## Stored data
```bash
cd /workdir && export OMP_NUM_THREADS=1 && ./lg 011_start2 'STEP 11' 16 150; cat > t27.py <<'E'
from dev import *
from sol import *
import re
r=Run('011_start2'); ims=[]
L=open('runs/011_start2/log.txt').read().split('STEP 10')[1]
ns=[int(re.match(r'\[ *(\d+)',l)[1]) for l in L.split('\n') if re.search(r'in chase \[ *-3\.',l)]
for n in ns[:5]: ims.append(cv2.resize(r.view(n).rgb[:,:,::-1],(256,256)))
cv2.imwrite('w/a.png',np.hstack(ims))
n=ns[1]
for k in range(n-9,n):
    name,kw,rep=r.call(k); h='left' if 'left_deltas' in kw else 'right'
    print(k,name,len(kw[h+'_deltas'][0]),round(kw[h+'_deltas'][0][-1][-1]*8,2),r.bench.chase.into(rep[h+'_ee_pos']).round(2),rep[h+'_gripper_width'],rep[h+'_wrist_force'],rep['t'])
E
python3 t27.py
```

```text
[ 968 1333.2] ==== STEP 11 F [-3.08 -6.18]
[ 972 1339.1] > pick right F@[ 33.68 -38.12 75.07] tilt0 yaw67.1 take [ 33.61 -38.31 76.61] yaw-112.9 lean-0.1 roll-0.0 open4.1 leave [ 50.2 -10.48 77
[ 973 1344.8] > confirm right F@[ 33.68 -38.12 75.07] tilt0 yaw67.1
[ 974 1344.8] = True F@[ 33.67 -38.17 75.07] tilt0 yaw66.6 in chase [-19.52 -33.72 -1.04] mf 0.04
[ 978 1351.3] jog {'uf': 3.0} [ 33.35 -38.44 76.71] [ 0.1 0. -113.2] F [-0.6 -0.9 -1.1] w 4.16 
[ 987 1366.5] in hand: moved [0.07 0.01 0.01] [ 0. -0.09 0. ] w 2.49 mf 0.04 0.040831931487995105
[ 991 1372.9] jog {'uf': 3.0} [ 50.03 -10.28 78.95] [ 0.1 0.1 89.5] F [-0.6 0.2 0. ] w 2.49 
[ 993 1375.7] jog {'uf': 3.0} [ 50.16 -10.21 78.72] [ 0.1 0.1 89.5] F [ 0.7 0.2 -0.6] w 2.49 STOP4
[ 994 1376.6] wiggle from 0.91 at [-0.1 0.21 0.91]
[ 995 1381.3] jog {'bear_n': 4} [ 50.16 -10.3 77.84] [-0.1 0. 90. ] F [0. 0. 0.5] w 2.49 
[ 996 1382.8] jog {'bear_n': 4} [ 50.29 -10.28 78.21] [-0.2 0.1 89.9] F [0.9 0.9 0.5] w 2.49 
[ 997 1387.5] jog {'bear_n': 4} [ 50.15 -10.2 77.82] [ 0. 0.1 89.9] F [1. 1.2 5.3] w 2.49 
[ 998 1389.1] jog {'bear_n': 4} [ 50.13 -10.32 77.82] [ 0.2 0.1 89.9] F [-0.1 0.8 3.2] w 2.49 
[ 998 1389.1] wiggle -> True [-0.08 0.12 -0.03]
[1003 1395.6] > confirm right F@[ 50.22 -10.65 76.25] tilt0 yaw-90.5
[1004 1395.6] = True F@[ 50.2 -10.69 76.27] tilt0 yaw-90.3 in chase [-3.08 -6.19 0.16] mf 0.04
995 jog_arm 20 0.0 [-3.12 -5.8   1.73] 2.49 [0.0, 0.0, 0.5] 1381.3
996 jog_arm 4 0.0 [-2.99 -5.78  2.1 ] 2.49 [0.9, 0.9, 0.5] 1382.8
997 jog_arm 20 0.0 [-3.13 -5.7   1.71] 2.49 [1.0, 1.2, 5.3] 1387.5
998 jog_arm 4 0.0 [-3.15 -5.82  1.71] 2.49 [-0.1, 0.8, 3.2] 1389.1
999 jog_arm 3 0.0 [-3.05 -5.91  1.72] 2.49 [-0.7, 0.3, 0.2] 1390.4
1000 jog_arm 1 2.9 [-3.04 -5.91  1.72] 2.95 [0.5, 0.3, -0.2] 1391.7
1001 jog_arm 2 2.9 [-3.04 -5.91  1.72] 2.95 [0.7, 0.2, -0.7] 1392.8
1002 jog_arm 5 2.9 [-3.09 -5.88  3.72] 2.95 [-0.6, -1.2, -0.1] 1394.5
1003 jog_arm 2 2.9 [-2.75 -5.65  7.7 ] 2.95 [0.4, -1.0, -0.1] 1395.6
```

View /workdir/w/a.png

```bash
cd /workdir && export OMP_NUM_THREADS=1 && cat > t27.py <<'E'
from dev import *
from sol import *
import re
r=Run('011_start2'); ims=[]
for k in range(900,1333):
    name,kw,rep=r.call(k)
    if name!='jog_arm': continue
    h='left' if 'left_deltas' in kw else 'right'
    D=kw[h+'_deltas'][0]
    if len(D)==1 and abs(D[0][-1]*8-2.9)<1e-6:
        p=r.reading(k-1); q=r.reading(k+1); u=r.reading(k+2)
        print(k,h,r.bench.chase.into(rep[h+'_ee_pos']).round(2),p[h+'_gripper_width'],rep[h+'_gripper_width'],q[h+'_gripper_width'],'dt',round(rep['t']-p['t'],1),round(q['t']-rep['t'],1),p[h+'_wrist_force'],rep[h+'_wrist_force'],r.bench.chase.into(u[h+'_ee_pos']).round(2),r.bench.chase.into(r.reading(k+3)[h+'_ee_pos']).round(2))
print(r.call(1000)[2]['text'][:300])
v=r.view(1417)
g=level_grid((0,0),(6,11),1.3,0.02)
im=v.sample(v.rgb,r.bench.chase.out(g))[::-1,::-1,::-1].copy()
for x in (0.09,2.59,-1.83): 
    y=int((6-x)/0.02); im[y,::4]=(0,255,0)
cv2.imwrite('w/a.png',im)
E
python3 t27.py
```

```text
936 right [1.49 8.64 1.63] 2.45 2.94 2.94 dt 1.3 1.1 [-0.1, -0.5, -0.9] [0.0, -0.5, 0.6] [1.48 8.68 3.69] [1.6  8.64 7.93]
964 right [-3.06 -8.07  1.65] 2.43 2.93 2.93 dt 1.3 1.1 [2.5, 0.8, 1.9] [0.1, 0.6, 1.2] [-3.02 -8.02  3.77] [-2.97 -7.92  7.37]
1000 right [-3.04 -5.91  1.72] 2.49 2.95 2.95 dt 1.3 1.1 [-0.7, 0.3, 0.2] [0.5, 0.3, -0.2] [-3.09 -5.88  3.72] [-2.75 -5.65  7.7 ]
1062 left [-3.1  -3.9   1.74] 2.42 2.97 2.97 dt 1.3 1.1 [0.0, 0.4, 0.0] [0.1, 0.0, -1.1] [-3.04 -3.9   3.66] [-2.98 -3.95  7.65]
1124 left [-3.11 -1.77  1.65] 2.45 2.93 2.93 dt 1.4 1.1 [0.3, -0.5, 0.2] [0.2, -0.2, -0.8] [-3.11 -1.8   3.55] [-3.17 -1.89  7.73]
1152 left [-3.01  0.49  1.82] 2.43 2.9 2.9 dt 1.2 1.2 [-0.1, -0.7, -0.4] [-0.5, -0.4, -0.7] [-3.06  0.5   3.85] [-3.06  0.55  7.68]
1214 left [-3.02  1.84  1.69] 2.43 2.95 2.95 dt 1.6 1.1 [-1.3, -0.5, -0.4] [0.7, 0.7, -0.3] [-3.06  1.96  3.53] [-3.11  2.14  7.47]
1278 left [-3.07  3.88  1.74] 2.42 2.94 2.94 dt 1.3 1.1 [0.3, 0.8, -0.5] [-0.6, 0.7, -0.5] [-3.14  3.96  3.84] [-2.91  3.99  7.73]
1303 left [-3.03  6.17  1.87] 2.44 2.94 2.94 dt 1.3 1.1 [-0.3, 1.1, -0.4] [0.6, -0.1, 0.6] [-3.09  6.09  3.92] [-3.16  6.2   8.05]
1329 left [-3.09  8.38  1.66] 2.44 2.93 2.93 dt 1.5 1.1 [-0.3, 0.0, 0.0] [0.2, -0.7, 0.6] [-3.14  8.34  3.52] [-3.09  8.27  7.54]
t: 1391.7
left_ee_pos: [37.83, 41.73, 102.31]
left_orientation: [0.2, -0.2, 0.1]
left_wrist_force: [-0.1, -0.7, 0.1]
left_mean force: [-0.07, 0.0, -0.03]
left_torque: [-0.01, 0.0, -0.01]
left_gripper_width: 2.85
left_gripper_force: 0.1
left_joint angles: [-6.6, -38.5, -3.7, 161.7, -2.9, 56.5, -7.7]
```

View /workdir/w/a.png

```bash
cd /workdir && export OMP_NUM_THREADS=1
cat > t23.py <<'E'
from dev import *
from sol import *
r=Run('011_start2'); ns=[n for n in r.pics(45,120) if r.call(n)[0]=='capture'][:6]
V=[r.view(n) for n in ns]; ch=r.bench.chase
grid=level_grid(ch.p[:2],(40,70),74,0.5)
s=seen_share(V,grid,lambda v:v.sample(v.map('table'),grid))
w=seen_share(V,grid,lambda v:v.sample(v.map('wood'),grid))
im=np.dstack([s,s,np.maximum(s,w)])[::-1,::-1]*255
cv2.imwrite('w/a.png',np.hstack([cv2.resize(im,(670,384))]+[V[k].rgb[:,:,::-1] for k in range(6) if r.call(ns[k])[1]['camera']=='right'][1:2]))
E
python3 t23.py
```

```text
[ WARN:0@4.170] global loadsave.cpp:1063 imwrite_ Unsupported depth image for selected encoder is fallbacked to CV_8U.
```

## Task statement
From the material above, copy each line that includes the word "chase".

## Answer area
ns=[int(re.match(r'\[ *(\d+)',l)[1]) for l in L.split('\n') if re.search(r'in chase \[ *-3\.',l)]
    print(k,name,len(kw[h+'_deltas'][0]),round(kw[h+'_deltas'][0][-1][-1]*8,2),r.bench.chase.into(rep[h+'_ee_pos']).round(2),rep[h+'_gripper_width'],rep[h+'_wrist_force'],rep['t'])
[ 974 1344.8] = True F@[ 33.67 -38.17 75.07] tilt0 yaw66.6 in chase [-19.52 -33.72 -1.04] mf 0.04
[1004 1395.6] = True F@[ 50.2 -10.69 76.27] tilt0 yaw-90.3 in chase [-3.08 -6.19 0.16] mf 0.04
        print(k,h,r.bench.chase.into(rep[h+'_ee_pos']).round(2),p[h+'_gripper_width'],rep[h+'_gripper_width'],q[h+'_gripper_width'],'dt',round(rep['t']-p['t'],1),round(q['t']-rep['t'],1),p[h+'_wrist_force'],rep[h+'_wrist_force'],r.bench.chase.into(u[h+'_ee_pos']).round(2),r.bench.chase.into(r.reading(k+3)[h+'_ee_pos']).round(2))
im=v.sample(v.rgb,r.bench.chase.out(g))[::-1,::-1,::-1].copy()
V=[r.view(n) for n in ns]; ch=r.bench.chase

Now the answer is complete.